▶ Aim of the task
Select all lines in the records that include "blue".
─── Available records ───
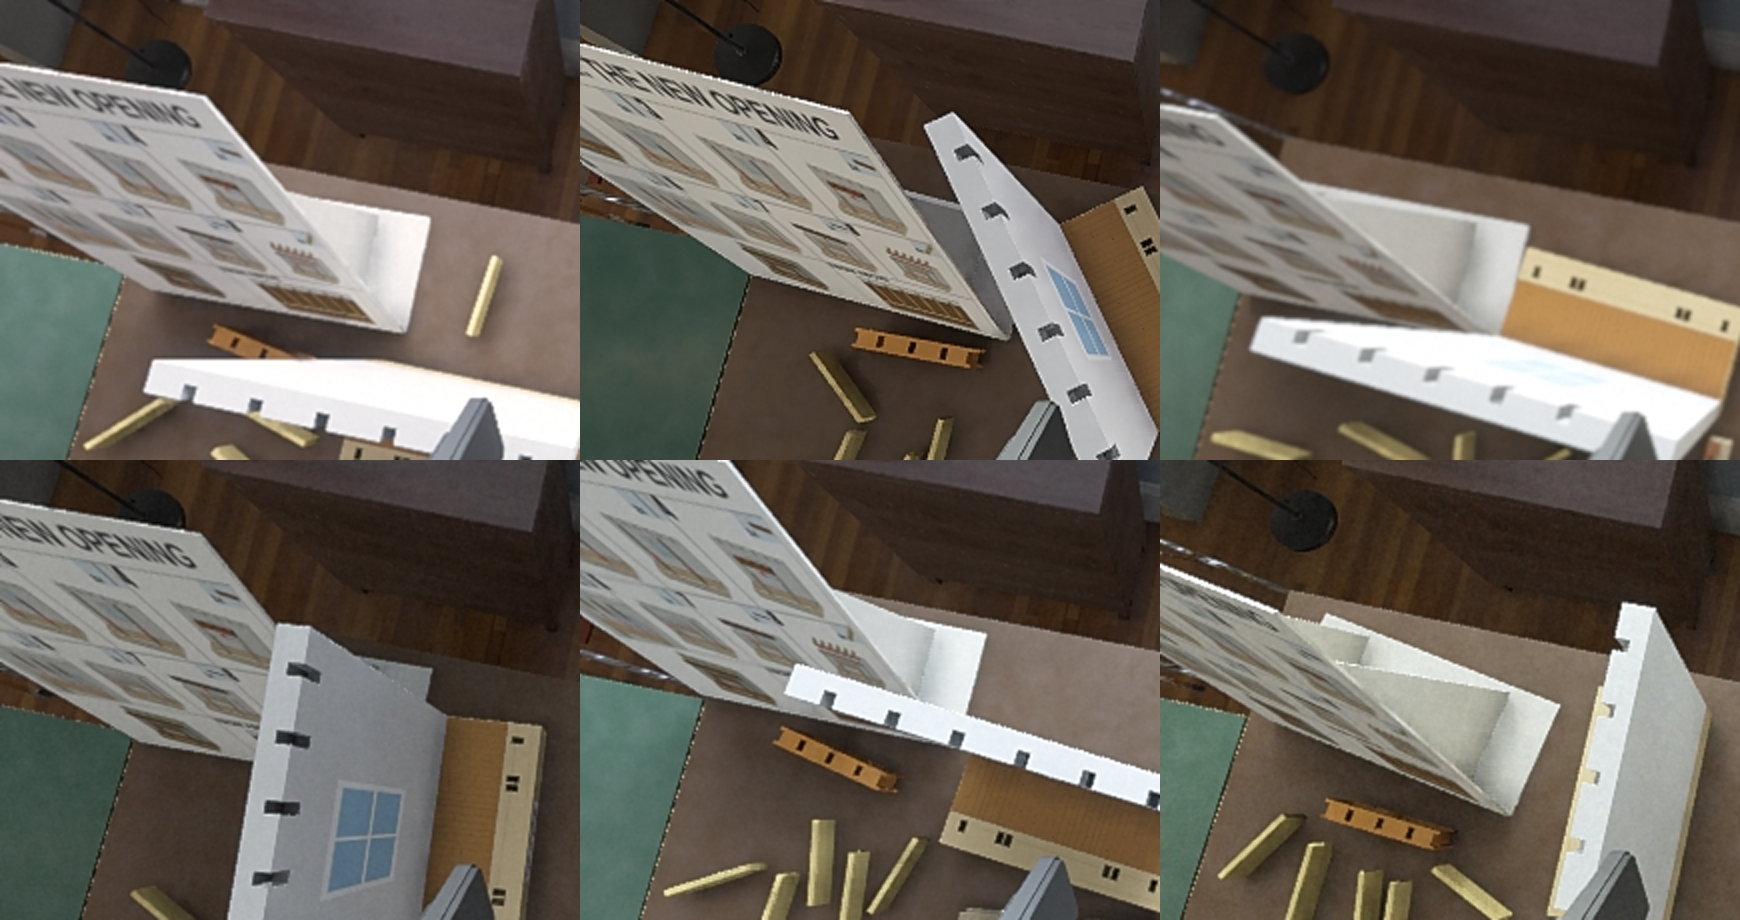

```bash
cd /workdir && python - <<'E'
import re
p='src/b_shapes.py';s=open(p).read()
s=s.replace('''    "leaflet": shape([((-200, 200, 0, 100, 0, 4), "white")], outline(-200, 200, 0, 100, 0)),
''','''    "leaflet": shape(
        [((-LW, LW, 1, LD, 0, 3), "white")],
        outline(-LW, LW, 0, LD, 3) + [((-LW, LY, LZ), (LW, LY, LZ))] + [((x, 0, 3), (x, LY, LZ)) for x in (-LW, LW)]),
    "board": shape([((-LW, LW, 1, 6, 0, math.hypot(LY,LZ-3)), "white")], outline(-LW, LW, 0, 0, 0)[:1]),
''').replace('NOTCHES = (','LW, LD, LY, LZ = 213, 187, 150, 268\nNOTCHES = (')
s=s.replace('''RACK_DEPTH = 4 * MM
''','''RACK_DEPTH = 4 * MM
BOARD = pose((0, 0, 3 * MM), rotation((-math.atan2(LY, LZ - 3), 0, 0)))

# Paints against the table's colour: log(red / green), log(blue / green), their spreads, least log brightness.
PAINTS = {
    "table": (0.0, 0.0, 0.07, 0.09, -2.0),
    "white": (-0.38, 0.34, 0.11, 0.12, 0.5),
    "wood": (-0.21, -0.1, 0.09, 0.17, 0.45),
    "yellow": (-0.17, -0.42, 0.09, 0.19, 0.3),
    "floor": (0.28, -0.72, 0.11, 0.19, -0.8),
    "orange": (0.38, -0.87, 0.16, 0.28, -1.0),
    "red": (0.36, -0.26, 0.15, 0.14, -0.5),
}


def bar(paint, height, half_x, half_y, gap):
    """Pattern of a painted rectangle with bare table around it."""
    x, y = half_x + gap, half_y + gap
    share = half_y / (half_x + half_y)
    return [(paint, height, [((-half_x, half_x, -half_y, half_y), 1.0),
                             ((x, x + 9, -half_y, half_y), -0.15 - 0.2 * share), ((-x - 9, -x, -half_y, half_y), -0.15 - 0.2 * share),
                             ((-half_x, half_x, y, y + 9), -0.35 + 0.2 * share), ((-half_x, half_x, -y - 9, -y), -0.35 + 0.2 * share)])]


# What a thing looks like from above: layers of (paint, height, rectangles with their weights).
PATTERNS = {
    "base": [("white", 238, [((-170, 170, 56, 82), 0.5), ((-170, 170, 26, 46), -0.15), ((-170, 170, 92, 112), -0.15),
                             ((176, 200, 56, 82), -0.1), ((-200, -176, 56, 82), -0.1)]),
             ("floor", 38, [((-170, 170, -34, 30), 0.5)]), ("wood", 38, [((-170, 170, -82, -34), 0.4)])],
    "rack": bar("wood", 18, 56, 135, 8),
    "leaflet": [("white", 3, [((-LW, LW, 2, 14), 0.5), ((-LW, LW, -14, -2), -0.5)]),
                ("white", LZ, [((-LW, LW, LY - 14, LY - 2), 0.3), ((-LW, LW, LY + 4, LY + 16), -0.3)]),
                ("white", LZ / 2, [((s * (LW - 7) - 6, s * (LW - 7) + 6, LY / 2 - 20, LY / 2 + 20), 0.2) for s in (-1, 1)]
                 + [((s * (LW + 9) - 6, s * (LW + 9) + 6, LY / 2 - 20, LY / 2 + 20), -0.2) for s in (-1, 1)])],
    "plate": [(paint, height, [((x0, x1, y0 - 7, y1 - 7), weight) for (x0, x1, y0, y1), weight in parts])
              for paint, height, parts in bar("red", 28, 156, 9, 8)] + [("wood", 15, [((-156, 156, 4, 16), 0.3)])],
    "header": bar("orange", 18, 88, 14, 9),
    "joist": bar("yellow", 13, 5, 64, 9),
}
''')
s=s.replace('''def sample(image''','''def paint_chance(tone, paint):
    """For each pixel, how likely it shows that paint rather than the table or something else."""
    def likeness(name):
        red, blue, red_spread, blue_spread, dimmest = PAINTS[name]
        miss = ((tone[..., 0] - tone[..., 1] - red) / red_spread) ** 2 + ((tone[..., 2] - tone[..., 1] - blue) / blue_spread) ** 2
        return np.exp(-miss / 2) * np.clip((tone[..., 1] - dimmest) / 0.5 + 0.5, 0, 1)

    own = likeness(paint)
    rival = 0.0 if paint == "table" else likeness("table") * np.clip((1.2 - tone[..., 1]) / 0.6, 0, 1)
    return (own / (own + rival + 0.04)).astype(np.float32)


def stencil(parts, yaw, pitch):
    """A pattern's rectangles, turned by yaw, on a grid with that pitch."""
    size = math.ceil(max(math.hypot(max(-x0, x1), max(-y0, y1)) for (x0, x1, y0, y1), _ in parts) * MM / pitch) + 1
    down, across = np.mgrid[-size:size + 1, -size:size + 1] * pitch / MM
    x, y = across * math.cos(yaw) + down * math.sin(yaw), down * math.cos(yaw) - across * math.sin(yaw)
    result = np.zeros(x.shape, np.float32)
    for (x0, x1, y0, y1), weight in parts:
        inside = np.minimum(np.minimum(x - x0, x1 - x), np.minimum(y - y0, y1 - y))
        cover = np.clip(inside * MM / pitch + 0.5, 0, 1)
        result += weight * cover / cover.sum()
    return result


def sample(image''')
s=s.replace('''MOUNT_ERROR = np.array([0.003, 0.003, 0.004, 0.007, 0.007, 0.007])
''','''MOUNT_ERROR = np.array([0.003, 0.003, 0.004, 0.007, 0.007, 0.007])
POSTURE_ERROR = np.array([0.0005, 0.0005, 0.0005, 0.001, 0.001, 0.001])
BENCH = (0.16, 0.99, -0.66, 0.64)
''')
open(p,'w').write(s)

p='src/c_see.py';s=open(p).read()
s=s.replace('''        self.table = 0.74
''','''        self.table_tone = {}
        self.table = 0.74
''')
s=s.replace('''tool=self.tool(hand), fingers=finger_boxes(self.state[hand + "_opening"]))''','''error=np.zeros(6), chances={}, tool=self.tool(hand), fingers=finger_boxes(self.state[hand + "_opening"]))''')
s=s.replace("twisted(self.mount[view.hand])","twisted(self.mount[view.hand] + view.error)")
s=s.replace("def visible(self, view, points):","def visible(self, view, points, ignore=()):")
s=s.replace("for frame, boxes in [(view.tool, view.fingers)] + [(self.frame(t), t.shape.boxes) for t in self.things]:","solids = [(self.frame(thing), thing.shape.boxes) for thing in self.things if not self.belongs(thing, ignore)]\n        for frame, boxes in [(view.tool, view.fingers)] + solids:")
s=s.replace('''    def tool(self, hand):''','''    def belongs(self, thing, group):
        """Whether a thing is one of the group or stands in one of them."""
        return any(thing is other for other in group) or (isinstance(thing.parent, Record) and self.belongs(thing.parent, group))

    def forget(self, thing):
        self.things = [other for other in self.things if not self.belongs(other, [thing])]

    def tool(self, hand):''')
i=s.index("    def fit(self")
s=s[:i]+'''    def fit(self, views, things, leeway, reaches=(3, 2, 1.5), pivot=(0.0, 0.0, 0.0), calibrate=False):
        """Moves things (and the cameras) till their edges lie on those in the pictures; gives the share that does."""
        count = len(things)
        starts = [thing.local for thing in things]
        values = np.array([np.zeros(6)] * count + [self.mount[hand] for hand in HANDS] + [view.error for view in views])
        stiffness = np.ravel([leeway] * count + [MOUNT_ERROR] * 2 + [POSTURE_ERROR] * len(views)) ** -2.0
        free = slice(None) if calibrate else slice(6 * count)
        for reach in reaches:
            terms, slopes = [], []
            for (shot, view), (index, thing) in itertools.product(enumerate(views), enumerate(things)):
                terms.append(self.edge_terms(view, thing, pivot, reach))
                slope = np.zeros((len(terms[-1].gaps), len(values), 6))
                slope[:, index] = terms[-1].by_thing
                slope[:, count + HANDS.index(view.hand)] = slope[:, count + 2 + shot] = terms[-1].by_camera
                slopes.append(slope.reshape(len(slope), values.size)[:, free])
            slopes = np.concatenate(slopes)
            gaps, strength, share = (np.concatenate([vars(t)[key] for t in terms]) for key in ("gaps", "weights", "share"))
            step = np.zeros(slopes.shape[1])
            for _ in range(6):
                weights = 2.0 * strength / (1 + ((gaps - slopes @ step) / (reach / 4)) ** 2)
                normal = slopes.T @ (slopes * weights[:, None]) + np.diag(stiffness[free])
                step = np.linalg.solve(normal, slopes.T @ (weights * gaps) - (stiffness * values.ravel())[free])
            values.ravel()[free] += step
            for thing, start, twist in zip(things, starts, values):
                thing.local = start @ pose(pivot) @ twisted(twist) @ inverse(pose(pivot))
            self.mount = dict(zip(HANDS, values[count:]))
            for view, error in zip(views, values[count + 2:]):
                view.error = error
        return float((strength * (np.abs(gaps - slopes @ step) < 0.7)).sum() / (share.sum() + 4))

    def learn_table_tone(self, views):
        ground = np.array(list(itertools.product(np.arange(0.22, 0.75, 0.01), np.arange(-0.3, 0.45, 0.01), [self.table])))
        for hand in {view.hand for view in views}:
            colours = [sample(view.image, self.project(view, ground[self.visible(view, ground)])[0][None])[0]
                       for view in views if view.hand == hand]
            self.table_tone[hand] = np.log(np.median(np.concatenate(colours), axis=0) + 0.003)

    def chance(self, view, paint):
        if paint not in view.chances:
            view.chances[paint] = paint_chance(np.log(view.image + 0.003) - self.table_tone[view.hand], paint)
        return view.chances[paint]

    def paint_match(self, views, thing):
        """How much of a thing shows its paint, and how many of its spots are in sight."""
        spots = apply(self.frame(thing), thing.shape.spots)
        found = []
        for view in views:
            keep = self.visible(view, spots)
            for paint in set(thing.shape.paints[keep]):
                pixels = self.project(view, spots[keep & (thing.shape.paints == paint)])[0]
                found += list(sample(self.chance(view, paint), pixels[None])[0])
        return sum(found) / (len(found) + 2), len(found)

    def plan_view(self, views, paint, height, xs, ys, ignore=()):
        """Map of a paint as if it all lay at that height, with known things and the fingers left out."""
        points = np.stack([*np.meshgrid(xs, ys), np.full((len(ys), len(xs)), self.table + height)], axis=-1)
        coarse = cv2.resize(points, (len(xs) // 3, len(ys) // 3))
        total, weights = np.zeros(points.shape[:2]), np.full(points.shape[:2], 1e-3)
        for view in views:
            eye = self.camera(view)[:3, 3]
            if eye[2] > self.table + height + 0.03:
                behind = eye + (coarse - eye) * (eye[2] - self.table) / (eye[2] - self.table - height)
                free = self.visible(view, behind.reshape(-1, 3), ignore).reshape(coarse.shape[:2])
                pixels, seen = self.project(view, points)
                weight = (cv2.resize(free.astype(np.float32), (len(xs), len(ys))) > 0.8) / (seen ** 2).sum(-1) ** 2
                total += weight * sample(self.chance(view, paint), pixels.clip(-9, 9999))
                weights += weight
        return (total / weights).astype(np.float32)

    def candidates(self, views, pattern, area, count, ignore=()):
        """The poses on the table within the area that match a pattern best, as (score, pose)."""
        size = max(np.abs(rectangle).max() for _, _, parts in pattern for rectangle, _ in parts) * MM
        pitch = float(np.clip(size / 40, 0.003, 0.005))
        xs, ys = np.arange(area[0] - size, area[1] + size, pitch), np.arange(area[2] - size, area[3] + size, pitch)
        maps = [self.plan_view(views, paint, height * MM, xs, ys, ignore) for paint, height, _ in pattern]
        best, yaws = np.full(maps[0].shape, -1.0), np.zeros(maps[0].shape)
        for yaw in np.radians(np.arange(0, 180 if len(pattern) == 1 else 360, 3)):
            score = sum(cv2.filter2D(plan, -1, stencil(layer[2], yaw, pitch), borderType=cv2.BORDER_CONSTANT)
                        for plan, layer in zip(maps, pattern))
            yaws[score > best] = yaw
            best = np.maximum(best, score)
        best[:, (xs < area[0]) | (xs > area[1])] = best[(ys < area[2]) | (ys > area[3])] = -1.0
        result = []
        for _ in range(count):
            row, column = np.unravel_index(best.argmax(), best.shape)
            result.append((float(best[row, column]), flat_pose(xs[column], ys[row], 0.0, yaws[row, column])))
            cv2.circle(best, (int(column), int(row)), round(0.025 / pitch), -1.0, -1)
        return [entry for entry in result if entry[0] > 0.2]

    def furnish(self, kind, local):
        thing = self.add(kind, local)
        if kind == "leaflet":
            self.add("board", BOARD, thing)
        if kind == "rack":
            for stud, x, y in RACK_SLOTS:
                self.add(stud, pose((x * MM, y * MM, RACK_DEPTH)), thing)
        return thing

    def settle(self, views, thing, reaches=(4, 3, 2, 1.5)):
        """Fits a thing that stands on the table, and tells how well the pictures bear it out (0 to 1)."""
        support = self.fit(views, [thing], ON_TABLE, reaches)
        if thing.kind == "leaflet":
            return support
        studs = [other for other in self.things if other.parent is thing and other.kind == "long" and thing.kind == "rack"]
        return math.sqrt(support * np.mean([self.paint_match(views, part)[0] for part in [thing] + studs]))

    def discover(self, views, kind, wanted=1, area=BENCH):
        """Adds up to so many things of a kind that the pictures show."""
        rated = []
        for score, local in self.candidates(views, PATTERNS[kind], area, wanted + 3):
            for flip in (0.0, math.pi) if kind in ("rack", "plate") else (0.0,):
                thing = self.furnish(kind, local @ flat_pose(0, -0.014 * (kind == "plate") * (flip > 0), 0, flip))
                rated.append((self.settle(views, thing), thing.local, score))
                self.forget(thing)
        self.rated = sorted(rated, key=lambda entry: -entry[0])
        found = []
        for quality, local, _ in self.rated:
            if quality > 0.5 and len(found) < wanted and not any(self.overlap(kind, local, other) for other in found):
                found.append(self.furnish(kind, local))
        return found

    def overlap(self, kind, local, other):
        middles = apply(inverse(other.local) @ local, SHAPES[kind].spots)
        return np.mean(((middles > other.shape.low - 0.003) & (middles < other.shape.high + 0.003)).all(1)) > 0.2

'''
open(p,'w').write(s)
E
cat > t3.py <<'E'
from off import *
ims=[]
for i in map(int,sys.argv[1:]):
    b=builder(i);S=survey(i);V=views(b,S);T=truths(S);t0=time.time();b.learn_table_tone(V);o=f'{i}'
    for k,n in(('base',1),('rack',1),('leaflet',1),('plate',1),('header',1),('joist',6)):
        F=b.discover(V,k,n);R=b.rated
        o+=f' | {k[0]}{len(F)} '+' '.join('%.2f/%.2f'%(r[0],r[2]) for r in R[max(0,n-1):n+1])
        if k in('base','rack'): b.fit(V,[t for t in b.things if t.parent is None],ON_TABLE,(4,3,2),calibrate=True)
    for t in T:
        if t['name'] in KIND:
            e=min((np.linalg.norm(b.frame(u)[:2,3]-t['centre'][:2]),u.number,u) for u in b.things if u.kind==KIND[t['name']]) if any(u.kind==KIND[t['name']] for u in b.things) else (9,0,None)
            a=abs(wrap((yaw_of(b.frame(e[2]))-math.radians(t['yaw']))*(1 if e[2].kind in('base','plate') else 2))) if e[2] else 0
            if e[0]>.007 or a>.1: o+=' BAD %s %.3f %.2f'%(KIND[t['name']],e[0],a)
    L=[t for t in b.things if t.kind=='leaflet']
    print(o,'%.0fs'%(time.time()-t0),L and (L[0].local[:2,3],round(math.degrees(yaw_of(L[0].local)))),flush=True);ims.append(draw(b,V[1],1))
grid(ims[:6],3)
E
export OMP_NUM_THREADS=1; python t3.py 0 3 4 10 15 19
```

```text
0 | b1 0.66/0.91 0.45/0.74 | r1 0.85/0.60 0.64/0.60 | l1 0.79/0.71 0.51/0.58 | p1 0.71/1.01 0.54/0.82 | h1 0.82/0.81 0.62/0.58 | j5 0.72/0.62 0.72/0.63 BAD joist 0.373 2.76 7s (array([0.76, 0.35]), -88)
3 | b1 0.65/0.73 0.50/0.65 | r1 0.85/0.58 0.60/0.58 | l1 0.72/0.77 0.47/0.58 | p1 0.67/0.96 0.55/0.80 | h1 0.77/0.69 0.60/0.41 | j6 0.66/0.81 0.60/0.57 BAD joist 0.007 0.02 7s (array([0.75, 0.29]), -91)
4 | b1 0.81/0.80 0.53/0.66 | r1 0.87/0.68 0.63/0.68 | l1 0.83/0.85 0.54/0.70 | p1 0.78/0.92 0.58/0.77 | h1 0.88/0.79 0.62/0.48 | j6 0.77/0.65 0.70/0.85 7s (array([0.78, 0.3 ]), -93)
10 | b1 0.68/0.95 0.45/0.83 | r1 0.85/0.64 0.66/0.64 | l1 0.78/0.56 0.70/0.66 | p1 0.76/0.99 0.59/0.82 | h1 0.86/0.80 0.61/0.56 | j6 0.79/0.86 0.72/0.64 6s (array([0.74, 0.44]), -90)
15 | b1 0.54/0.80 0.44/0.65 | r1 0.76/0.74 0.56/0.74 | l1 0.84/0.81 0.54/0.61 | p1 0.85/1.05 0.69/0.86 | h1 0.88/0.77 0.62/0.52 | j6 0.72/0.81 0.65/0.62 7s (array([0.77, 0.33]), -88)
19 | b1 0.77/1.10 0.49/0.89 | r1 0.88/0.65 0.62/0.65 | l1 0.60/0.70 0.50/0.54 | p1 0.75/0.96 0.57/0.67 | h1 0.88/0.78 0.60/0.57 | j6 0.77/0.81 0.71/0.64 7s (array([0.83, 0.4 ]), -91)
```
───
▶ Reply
# Paints against the table's colour: log(red / green), log(blue / green), their spreads, least log brightness.
        red, blue, red_spread, blue_spread, dimmest = PAINTS[name]
        miss = ((tone[..., 0] - tone[..., 1] - red) / red_spread) ** 2 + ((tone[..., 2] - tone[..., 1] - blue) / blue_spread) ** 2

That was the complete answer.